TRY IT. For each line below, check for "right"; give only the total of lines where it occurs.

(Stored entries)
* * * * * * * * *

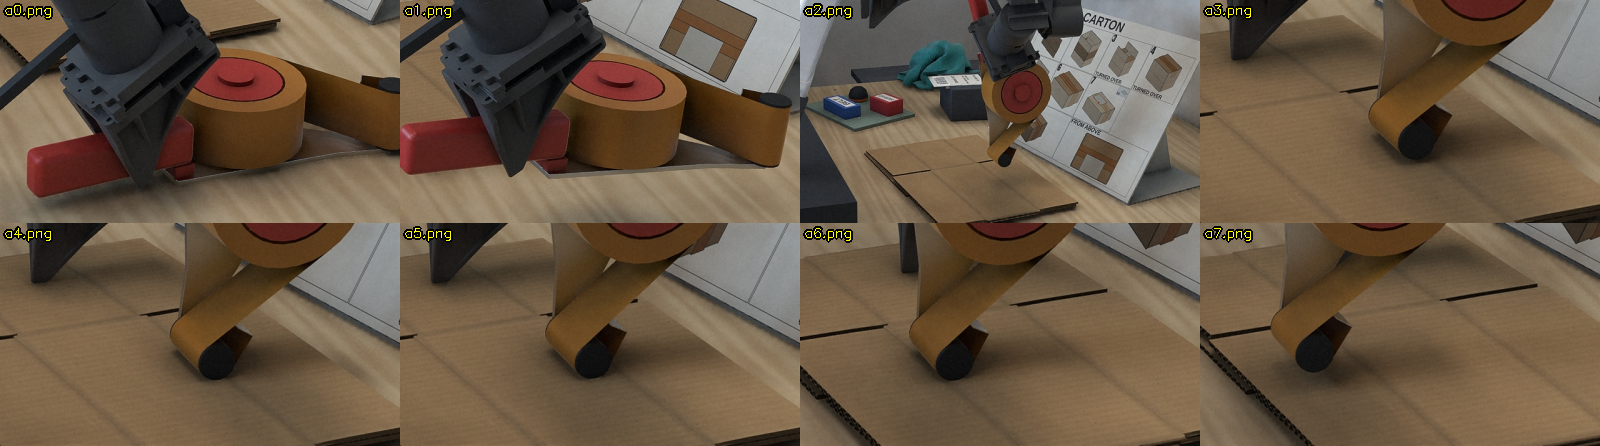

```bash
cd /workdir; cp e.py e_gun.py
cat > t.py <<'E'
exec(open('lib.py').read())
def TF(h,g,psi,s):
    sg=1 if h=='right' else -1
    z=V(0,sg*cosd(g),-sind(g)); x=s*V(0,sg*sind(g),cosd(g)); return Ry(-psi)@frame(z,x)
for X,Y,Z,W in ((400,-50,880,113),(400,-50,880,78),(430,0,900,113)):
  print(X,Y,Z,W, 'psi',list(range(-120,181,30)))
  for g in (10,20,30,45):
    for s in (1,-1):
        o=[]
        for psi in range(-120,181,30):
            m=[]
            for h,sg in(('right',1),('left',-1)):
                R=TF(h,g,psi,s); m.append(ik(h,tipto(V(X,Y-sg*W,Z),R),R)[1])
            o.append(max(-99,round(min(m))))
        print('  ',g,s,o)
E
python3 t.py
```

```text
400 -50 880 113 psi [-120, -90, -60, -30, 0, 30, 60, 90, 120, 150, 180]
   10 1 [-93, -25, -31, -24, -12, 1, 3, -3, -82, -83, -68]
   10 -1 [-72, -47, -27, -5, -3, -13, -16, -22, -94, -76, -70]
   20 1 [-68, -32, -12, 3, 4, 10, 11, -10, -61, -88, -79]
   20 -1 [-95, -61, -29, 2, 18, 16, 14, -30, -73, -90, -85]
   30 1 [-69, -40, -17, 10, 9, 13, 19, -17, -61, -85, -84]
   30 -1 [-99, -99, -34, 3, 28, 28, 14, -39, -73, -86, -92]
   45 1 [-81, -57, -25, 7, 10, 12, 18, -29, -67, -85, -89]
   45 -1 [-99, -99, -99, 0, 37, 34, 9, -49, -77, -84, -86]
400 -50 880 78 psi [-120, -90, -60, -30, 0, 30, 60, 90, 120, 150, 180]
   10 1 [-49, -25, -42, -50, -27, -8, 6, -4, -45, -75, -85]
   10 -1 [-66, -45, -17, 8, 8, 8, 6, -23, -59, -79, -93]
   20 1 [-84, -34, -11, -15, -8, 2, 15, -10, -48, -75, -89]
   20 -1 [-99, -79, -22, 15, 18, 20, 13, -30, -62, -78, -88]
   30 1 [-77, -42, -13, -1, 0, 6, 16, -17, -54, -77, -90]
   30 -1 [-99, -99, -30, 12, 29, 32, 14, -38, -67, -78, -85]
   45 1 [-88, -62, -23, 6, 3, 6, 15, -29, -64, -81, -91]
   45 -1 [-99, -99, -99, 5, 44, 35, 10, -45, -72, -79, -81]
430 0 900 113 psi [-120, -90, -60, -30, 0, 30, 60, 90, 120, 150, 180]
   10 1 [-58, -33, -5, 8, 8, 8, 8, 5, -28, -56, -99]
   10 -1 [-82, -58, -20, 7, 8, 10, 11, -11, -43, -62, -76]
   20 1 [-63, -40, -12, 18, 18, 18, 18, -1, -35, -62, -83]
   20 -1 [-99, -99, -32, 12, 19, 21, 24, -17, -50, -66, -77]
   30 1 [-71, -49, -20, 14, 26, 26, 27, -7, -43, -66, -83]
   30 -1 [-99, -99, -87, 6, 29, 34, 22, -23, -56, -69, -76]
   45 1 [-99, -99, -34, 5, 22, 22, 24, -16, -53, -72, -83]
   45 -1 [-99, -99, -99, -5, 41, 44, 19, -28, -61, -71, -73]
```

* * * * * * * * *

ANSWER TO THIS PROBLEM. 2